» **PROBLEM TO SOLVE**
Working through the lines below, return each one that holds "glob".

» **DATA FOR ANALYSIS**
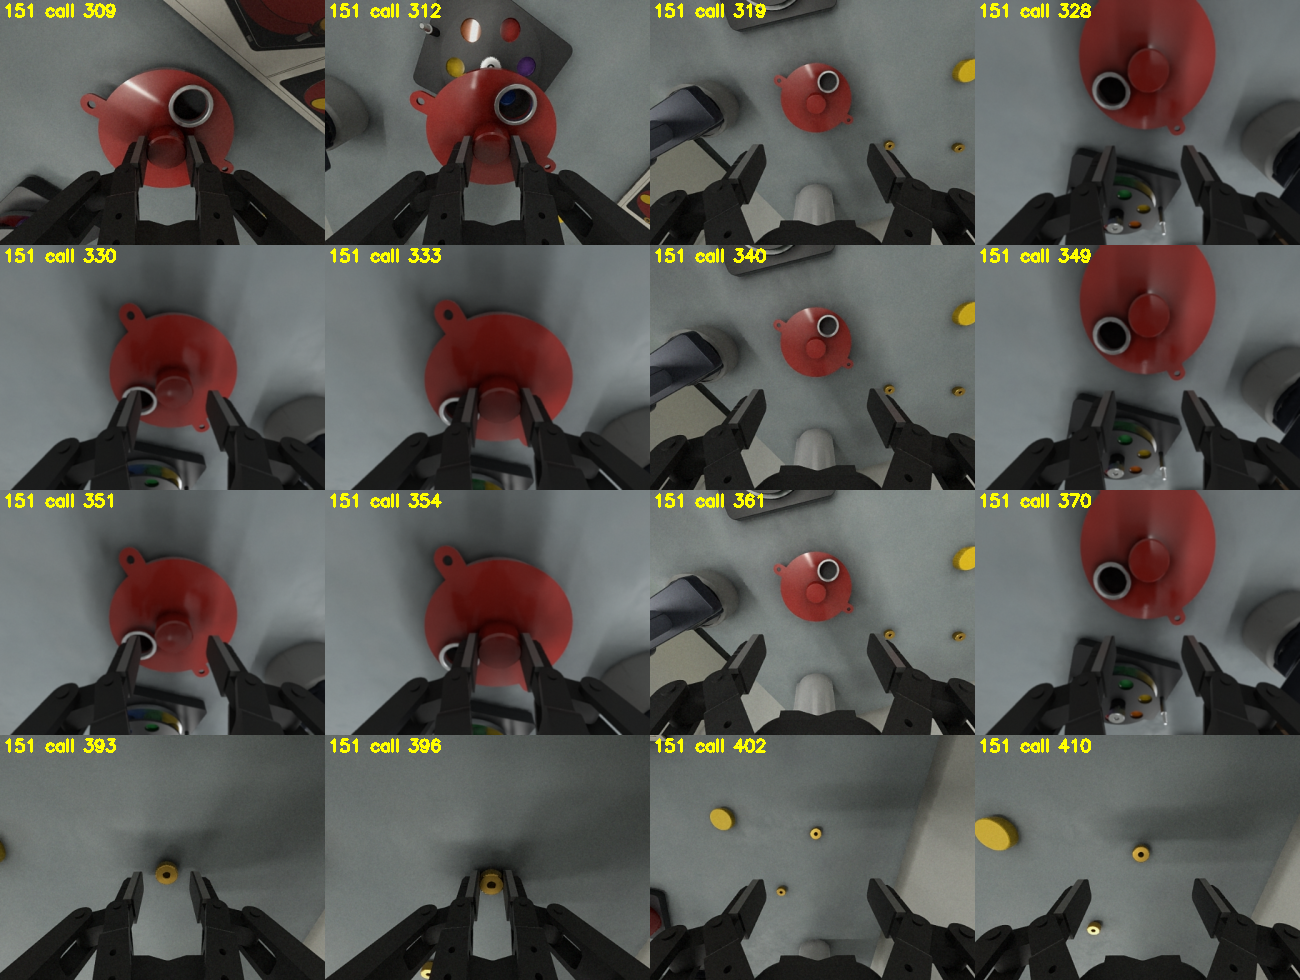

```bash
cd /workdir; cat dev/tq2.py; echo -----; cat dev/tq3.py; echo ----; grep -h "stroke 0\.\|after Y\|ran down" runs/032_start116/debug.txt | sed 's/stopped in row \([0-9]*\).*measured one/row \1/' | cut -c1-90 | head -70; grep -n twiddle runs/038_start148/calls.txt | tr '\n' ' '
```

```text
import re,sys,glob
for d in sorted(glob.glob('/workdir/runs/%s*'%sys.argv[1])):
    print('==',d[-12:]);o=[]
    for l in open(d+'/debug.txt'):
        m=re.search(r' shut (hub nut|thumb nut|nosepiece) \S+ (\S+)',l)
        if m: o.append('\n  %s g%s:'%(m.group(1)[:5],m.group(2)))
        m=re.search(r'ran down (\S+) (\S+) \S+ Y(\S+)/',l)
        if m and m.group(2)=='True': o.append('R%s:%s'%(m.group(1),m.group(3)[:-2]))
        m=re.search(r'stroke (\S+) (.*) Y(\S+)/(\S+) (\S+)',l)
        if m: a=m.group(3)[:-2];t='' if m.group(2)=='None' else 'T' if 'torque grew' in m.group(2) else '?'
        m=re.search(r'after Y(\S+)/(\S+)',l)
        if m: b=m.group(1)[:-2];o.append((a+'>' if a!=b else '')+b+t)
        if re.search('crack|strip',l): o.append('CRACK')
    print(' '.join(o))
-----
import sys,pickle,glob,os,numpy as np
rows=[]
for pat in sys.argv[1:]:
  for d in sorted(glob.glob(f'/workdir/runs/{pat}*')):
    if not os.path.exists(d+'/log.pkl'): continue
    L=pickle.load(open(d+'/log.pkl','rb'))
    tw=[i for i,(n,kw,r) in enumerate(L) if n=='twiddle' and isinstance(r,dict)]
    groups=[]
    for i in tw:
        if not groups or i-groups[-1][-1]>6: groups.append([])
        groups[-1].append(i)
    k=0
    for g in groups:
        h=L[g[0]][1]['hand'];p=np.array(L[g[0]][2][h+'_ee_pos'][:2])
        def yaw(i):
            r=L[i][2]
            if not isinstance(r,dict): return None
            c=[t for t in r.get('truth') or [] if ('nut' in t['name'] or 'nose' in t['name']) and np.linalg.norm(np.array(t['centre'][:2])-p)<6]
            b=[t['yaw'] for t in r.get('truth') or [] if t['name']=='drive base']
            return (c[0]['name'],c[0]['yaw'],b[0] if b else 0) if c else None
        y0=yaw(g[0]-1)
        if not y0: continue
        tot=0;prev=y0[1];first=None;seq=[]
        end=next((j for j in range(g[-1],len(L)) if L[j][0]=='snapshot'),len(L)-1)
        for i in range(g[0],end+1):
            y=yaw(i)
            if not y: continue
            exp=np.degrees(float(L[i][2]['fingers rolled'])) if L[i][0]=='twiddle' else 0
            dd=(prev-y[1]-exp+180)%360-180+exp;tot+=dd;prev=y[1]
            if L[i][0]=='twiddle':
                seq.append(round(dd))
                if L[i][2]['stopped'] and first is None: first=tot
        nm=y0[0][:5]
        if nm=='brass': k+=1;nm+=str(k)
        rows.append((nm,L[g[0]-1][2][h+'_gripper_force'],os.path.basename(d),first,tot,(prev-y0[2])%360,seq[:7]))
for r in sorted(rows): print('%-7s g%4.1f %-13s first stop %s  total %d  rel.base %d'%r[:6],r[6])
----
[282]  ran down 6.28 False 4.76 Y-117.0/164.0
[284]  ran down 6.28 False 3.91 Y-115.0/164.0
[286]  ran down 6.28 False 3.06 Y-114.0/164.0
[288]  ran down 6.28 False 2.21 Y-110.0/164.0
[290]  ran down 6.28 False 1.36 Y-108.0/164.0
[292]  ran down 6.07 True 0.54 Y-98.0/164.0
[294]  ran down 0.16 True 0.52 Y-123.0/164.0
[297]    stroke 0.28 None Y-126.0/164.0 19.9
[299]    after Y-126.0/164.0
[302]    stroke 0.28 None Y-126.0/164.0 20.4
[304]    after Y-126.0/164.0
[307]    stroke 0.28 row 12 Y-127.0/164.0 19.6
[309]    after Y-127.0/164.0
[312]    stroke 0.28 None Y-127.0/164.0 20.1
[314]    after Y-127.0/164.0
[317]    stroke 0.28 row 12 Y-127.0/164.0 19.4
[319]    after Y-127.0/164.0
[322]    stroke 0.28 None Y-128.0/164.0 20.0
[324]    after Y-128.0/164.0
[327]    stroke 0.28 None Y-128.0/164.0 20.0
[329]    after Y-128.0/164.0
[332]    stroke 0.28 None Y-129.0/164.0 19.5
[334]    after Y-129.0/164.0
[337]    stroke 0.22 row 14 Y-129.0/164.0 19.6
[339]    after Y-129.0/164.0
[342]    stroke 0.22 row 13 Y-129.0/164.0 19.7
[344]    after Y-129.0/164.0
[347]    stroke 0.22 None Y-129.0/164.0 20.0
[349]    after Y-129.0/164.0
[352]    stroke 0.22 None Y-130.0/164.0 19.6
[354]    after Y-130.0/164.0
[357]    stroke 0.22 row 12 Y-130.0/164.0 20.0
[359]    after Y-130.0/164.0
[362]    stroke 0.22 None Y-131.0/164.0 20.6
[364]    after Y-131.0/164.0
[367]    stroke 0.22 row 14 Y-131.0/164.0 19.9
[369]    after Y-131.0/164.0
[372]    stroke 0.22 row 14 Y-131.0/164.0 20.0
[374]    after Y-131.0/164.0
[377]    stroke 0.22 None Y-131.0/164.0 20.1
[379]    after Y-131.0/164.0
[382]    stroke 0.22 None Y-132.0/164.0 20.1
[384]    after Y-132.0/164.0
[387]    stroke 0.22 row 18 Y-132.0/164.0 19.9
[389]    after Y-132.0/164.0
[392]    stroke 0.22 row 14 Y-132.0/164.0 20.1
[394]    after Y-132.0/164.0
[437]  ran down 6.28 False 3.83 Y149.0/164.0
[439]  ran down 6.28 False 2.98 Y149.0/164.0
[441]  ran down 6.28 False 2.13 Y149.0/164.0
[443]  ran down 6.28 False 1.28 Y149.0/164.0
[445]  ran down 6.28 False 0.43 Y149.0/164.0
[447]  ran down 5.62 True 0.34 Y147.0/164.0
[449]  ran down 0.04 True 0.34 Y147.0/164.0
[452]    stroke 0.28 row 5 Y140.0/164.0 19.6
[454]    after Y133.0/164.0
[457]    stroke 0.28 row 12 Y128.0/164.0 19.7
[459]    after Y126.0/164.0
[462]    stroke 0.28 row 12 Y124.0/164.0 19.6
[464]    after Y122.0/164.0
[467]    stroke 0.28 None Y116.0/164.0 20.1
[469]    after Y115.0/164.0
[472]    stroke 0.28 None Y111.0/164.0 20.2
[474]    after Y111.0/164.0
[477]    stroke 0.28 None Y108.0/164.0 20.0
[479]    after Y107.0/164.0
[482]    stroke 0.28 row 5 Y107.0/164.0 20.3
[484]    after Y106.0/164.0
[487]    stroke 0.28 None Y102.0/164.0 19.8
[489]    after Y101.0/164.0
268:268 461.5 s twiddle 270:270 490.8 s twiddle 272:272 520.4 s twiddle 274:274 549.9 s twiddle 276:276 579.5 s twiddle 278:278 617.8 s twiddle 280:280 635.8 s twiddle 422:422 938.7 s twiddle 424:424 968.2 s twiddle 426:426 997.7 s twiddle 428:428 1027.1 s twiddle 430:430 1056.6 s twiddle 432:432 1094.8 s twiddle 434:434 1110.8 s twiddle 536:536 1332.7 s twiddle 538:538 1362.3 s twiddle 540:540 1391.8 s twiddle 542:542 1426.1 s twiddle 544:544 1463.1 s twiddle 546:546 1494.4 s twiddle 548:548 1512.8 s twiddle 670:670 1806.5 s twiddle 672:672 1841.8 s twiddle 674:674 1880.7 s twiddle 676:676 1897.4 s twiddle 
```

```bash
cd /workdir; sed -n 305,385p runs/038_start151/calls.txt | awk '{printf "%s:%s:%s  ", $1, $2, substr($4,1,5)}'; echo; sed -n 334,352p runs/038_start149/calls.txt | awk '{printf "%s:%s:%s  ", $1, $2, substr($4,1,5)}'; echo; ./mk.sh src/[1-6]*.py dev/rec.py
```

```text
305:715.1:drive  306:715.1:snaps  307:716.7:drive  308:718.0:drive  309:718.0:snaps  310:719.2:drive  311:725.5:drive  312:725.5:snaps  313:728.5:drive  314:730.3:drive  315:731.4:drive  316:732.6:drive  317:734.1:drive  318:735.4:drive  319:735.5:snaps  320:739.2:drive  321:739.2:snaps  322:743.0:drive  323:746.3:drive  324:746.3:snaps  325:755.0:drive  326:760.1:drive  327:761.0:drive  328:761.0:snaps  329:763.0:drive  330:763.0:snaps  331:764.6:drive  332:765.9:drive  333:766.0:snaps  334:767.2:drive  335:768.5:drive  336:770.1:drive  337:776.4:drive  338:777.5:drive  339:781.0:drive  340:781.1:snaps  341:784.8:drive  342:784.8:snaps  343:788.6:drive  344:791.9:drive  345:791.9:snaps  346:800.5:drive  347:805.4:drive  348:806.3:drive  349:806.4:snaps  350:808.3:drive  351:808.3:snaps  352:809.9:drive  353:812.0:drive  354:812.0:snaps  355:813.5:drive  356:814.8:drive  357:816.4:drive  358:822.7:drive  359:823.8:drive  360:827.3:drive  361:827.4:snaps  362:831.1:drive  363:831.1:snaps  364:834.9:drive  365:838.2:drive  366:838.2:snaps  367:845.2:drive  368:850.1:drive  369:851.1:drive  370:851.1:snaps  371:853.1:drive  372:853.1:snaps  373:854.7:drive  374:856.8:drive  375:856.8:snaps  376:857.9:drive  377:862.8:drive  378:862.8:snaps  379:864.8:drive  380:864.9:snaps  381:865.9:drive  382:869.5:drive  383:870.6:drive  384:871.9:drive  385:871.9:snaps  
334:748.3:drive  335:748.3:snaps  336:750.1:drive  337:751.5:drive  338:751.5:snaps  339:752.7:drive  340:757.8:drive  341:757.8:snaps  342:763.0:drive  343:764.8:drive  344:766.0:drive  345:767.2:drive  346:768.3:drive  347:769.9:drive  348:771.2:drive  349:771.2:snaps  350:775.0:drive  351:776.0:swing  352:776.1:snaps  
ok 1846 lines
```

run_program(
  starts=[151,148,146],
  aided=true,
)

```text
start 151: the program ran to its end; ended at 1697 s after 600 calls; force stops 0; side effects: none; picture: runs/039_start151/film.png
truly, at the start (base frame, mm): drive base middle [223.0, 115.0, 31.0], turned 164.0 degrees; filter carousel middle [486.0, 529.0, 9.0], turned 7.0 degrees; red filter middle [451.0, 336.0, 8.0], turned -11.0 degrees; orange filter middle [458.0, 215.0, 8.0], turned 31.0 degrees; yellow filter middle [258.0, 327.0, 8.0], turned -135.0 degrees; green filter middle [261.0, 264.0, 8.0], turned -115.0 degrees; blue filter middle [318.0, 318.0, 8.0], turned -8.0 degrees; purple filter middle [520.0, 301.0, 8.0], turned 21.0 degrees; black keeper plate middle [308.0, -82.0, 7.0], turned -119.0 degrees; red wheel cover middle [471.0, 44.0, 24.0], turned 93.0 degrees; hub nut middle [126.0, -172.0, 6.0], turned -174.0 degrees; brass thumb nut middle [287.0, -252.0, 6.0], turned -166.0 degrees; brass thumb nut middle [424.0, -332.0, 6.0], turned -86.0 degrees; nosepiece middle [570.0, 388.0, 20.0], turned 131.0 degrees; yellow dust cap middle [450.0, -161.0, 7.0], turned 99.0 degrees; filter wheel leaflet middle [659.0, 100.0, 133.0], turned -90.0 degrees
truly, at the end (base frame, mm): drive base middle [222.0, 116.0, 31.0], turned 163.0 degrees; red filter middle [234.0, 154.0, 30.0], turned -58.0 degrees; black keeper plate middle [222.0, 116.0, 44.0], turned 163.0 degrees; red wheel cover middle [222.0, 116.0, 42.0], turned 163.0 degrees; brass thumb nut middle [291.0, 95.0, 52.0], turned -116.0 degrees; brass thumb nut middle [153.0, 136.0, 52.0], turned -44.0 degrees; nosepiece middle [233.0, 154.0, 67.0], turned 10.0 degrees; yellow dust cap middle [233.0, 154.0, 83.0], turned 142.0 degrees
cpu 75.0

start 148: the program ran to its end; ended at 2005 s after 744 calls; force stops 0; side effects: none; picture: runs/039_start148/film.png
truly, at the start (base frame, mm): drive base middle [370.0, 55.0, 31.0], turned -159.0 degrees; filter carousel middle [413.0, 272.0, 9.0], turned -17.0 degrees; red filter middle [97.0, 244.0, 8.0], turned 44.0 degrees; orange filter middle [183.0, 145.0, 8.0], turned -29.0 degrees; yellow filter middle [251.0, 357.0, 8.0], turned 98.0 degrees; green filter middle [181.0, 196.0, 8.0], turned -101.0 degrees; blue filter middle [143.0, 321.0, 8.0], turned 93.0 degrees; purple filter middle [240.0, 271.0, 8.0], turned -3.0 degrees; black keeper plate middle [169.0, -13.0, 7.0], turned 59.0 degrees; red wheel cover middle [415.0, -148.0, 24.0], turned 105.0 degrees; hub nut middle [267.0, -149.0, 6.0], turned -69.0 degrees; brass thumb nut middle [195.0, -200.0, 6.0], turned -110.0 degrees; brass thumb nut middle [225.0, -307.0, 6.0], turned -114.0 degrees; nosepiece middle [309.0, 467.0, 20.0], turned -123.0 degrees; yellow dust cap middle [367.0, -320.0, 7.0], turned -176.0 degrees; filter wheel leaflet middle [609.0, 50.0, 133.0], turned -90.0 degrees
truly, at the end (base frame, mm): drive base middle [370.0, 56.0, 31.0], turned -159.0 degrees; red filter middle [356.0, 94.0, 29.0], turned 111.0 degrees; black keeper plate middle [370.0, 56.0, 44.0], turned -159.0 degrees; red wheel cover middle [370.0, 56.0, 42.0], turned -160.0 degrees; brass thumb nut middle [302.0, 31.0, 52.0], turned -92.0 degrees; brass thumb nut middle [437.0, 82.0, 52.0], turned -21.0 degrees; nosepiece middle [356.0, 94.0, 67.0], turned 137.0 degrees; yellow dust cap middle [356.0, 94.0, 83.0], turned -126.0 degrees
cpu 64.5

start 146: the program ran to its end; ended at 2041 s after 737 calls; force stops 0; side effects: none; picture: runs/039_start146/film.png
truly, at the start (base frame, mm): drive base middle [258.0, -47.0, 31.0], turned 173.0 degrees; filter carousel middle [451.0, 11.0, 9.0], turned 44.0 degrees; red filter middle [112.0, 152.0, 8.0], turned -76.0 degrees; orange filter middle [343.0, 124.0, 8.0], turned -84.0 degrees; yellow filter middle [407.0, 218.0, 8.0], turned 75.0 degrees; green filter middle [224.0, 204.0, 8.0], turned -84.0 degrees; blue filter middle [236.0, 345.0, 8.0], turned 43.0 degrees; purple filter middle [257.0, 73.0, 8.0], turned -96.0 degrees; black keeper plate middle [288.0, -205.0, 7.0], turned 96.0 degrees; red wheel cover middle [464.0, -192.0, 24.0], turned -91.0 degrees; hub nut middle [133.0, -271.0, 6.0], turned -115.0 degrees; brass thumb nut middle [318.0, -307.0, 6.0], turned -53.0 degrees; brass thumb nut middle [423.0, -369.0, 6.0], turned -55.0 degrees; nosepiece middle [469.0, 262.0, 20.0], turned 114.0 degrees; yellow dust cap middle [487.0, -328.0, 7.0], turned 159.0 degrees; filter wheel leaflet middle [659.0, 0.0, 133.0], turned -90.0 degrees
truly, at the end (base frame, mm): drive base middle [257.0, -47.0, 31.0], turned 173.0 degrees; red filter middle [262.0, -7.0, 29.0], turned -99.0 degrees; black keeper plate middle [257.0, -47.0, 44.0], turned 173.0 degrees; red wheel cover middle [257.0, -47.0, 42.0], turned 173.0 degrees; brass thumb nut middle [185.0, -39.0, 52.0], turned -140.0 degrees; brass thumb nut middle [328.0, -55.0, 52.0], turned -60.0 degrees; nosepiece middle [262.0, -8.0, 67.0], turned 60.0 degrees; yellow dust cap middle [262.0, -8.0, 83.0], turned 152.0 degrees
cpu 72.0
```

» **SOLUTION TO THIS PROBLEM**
import re,sys,glob
for d in sorted(glob.glob('/workdir/runs/%s*'%sys.argv[1])):
import sys,pickle,glob,os,numpy as np
  for d in sorted(glob.glob(f'/workdir/runs/{pat}*')):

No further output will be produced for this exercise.